The quantity of friction is determined as proportion between the force of friction and the force acting normal the sliding interface. The proportion is the coefficient of friction and it is said to be static (μ s ) when the force of friction is measured just before sliding begins or kinetic (μ k ) when the force of friction is measured during sliding. Although the definition is simple and straightforward for sliding in one direction, the complex geometry of natural joints requires taking into account 3-axis cyclic forces acting along with 3-axis cyclic frictional moments [2426].

The friction coefficient in natural joints varies between 0.001 and 0.03 [25] depending on the actual loading conditions and type of lubrication. Artificial joints can fairly reproduce these values [26], however at compromised lubrication conditions the increase of friction might lead to considerable wear [2730]. Association of friction coefficient with squeaking in ceramic-on-ceramic couplings have also been reported [28].

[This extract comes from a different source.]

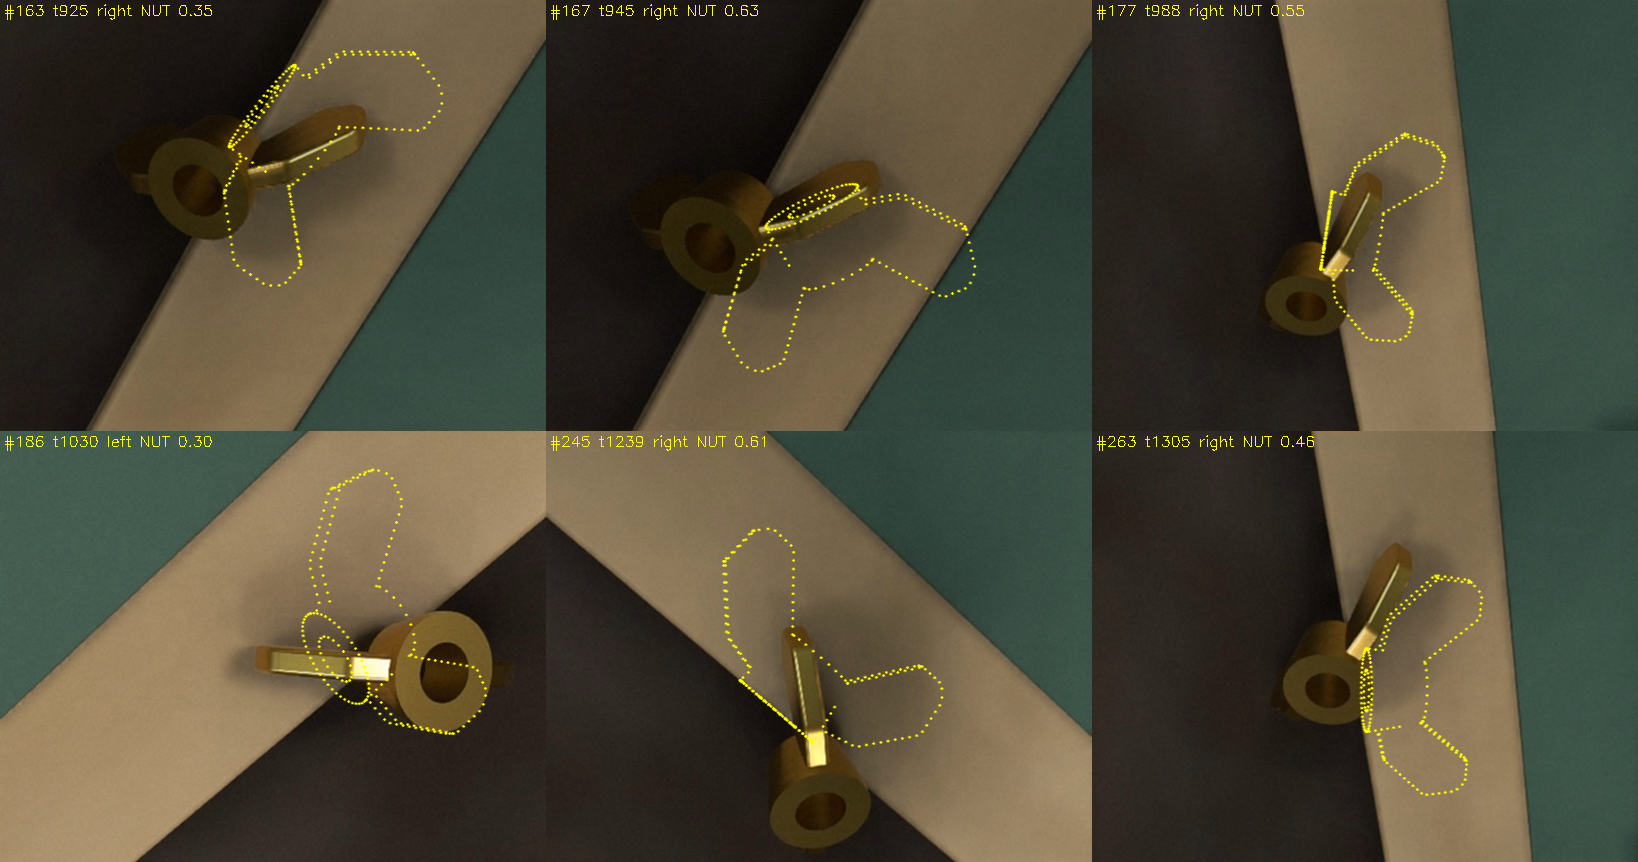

The actual thickness of the lubrication film during motion is predicted by a hydrodynamic theory which takes into account the effect of normal force acting on the element. In addition, viscosity of the lubricant changes in these dynamic conditions making the prediction of friction coefficient a matter of elastohydrodynamic lubrication theory (EHL). In healthy natural articulations tens of microns of synovial fluid separates the opposing surfaces and the predominant type of friction is lubricated friction. Only in extreme cases of overload boundary friction may occur, however, it is typically of short duration and causes no damage. A similar situation has been reported for artificial joints, where high friction coefficients typically associated with dry friction have been found in-vivo [29]. The thickness of lubricating film has been shown to be sensitive to the load to a greater extent than predicted by the EHL models [30].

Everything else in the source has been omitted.